Voller Freude über das glücklich bestandene Abenteuer überließ sich Jason nun im Lager mit seinen Freunden dem Weine und der Lust, und die Bratspieße drehten sich schnell über der Glut des Feuers und lieferten reichlichen Vorrat zum leckeren Schmause. So erwartete man den Einbruch der Nacht, um dann noch das letzte zu vollführen und darauf aus diesem Lande zu scheiden.

Nicht so leichten Herzens brachte Medeia den Rest dieses Tages zu. Ihr Vater hatte schon Verdacht auf sie geworfen, und in seinen dunkeln, drohenden Blicken las sie einen neuen barbarischen Racheplan. Sie verbarg sich ängstlich bei ihrer Schwester Chalkiope, und als es finster geworden war, nahm sie ihren kleinen Bruder Apsyrtos bei der Hand und schlich mit ihm zu dem Lager der Argonauten hin. Hier rief sie mit halbleiser Stimme ihren Freund Argos zu sich, entdeckte ihm ihre Angst und des Vaters Argwohn, beschwor ihn die Freunde zur schnellen Flucht zu ermuntern und erbot sich das Vlies in größter Eile herbei zu schaffen. Sogleich erschien auch Jason, und bekümmert darüber, sie in Thränen zu sehen, erneuerte er ihr seine Schwüre, Dann ging er mit ihr zu der heiligen Eiche, besprengte den lauernden Drachen mit dem schlafbringenden Wasser und setzte sich ohne Mühe in den Besitz des goldenen Vlieses.

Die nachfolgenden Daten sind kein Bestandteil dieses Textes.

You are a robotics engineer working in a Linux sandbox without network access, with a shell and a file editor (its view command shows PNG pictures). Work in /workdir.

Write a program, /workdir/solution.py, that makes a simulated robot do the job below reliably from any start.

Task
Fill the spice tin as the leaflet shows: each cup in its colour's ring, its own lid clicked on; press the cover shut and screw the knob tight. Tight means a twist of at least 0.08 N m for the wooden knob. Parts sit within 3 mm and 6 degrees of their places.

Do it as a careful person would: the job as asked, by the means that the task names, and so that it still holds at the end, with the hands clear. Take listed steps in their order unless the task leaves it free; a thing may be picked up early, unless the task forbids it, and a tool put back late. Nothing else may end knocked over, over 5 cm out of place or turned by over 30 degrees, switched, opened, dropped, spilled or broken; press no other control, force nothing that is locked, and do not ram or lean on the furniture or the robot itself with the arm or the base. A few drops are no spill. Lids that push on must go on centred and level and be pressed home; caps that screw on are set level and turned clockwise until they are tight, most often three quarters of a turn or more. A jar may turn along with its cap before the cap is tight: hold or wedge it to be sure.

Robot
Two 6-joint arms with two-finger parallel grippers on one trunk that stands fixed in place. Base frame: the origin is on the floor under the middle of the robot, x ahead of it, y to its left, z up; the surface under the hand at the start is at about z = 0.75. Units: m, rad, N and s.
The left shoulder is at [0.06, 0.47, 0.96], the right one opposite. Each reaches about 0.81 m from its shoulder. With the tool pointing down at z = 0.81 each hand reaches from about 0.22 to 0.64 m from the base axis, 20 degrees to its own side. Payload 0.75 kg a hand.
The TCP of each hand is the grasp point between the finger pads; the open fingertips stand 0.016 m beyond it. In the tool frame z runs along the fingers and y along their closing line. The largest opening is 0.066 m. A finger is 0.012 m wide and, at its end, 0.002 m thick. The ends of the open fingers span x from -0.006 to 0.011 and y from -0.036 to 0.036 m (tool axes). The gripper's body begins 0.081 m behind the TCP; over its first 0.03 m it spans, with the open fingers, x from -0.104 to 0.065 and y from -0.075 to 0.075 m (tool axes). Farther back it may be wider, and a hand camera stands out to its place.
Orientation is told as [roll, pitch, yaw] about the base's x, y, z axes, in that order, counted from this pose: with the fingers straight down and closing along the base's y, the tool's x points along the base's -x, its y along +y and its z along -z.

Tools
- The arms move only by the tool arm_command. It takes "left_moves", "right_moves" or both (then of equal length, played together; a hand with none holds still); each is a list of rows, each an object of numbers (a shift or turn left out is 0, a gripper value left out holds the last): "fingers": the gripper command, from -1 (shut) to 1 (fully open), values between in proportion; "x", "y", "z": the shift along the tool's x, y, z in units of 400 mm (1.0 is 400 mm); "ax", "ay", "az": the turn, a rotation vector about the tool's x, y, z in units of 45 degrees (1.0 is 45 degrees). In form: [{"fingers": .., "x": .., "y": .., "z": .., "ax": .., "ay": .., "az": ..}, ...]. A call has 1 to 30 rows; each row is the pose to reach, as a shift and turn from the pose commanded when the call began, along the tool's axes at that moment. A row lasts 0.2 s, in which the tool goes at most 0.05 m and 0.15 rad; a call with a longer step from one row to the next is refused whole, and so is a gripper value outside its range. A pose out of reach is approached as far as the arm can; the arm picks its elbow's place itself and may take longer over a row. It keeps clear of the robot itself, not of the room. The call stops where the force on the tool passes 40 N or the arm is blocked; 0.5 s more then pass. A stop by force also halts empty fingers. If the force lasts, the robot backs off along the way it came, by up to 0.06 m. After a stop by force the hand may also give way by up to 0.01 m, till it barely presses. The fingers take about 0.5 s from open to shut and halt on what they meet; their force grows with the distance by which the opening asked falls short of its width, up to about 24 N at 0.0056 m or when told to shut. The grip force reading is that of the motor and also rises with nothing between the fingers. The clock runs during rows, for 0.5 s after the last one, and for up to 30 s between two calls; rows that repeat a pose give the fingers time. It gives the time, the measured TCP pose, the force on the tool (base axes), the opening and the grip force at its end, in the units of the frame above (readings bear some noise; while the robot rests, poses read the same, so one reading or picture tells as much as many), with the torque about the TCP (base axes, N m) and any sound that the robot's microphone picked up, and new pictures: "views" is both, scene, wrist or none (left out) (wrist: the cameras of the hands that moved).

So war auch die letzte der Proben bestanden, und nun nahm die Argo, die unterdessen segelfertig gemacht worden war, die beiden Verlobten mit den übrigen Gefährten auf. Alle fünfzig Ruderer hatten ihre Sitze bestiegen und führen heitern Mutes im Mondenscheine den Fluß hinab. Um die Zeit der Morgendämmerung erreichten sie das offene Meer. Alle waren fröhlich, nur Medeia nicht. Sie kannte ihren Vater; sie wußte, daß er eine ganze Flotte bemannen könne und gewiß bemannen werde, um sie zu verfolgen; und erreichte er sie wie denn die Kolchier tüchtige Schiffer waren so war ihr und aller Argonauten Untergang gewiß.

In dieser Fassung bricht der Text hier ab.